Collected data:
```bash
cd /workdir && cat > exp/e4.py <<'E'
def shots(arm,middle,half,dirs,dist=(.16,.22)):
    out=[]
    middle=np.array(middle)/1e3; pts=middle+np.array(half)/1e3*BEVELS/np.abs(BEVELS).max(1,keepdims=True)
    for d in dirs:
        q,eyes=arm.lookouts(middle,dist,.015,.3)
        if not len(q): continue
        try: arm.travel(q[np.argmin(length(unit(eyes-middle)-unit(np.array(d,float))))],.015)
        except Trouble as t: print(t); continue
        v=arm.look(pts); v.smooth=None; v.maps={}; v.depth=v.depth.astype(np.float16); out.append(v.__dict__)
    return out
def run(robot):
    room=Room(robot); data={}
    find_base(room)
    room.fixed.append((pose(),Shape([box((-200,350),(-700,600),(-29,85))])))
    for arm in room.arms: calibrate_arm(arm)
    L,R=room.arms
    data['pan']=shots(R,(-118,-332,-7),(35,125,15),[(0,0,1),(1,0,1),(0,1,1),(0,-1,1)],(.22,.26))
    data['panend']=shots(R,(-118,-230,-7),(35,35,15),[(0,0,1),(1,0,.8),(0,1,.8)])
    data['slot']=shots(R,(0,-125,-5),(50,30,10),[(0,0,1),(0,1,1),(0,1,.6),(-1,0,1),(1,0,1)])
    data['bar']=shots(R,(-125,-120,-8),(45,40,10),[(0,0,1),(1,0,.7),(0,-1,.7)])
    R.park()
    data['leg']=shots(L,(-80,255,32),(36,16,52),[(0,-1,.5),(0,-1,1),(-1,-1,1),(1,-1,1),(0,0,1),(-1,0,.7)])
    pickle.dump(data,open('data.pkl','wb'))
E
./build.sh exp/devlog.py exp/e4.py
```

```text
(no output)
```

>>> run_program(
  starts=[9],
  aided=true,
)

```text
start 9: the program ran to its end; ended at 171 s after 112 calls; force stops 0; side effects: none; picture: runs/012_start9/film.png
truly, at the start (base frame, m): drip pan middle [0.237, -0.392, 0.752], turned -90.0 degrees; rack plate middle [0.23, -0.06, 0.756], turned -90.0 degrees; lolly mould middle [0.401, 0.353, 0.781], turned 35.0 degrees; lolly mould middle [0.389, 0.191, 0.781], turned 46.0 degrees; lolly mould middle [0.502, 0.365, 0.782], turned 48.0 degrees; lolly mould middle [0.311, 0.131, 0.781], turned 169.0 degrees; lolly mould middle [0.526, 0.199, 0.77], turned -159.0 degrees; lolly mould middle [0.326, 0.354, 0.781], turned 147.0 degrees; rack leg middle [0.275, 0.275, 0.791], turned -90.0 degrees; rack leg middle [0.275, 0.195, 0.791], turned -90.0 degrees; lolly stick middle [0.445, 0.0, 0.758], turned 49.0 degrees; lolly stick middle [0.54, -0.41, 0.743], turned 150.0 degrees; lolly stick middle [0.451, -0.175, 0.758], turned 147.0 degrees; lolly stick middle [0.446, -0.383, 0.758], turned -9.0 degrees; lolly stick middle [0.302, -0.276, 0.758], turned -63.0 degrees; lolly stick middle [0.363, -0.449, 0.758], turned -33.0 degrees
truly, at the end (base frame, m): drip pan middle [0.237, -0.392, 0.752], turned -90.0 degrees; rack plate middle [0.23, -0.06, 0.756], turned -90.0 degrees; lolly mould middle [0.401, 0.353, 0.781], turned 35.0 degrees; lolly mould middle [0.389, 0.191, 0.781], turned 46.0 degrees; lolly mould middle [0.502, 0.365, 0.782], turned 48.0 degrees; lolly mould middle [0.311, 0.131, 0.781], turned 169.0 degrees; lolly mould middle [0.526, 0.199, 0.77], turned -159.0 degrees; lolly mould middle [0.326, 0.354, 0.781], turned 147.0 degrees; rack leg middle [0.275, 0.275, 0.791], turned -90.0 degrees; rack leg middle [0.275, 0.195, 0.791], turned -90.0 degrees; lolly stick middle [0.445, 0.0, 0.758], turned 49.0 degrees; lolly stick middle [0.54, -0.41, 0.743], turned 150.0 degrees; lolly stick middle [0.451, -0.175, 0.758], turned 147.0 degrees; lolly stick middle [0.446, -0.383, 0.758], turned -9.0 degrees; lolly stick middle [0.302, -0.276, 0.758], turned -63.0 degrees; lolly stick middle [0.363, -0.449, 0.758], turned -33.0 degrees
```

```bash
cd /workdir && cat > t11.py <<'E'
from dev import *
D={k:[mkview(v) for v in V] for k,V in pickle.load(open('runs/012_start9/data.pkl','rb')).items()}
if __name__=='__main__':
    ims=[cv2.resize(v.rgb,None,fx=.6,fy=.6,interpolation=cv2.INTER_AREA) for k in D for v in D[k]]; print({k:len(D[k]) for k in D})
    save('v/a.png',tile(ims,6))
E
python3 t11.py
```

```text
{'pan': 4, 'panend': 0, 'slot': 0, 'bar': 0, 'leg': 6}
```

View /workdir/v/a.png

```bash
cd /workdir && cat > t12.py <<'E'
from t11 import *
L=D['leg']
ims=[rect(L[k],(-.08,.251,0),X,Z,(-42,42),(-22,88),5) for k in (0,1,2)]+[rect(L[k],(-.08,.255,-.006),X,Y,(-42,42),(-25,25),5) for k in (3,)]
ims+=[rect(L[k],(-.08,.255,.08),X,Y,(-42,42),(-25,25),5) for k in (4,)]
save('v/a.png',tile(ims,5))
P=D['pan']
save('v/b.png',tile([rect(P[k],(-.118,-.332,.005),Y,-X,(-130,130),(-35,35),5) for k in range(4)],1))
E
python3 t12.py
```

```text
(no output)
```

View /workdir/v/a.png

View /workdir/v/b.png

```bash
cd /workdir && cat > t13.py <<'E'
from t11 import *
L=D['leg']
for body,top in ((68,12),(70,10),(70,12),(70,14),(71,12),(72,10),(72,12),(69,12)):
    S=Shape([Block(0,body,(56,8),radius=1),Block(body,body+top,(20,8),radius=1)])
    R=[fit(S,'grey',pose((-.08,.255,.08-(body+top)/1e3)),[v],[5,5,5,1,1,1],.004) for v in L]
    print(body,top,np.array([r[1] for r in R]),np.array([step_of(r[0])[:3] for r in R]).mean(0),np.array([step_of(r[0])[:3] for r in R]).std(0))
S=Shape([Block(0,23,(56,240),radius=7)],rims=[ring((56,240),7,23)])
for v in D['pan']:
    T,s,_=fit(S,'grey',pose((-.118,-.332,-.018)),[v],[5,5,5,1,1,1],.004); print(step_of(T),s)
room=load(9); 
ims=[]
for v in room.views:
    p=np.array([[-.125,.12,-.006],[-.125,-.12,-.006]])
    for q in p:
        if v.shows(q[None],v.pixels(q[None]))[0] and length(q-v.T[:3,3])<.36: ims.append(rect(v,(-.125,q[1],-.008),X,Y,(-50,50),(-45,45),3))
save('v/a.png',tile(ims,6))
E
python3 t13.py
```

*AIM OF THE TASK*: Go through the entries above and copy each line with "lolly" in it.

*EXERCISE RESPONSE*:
truly, at the start (base frame, m): drip pan middle [0.237, -0.392, 0.752], turned -90.0 degrees; rack plate middle [0.23, -0.06, 0.756], turned -90.0 degrees; lolly mould middle [0.401, 0.353, 0.781], turned 35.0 degrees; lolly mould middle [0.389, 0.191, 0.781], turned 46.0 degrees; lolly mould middle [0.502, 0.365, 0.782], turned 48.0 degrees; lolly mould middle [0.311, 0.131, 0.781], turned 169.0 degrees; lolly mould middle [0.526, 0.199, 0.77], turned -159.0 degrees; lolly mould middle [0.326, 0.354, 0.781], turned 147.0 degrees; rack leg middle [0.275, 0.275, 0.791], turned -90.0 degrees; rack leg middle [0.275, 0.195, 0.791], turned -90.0 degrees; lolly stick middle [0.445, 0.0, 0.758], turned 49.0 degrees; lolly stick middle [0.54, -0.41, 0.743], turned 150.0 degrees; lolly stick middle [0.451, -0.175, 0.758], turned 147.0 degrees; lolly stick middle [0.446, -0.383, 0.758], turned -9.0 degrees; lolly stick middle [0.302, -0.276, 0.758], turned -63.0 degrees; lolly stick middle [0.363, -0.449, 0.758], turned -33.0 degrees
truly, at the end (base frame, m): drip pan middle [0.237, -0.392, 0.752], turned -90.0 degrees; rack plate middle [0.23, -0.06, 0.756], turned -90.0 degrees; lolly mould middle [0.401, 0.353, 0.781], turned 35.0 degrees; lolly mould middle [0.389, 0.191, 0.781], turned 46.0 degrees; lolly mould middle [0.502, 0.365, 0.782], turned 48.0 degrees; lolly mould middle [0.311, 0.131, 0.781], turned 169.0 degrees; lolly mould middle [0.526, 0.199, 0.77], turned -159.0 degrees; lolly mould middle [0.326, 0.354, 0.781], turned 147.0 degrees; rack leg middle [0.275, 0.275, 0.791], turned -90.0 degrees; rack leg middle [0.275, 0.195, 0.791], turned -90.0 degrees; lolly stick middle [0.445, 0.0, 0.758], turned 49.0 degrees; lolly stick middle [0.54, -0.41, 0.743], turned 150.0 degrees; lolly stick middle [0.451, -0.175, 0.758], turned 147.0 degrees; lolly stick middle [0.446, -0.383, 0.758], turned -9.0 degrees; lolly stick middle [0.302, -0.276, 0.758], turned -63.0 degrees; lolly stick middle [0.363, -0.449, 0.758], turned -33.0 degrees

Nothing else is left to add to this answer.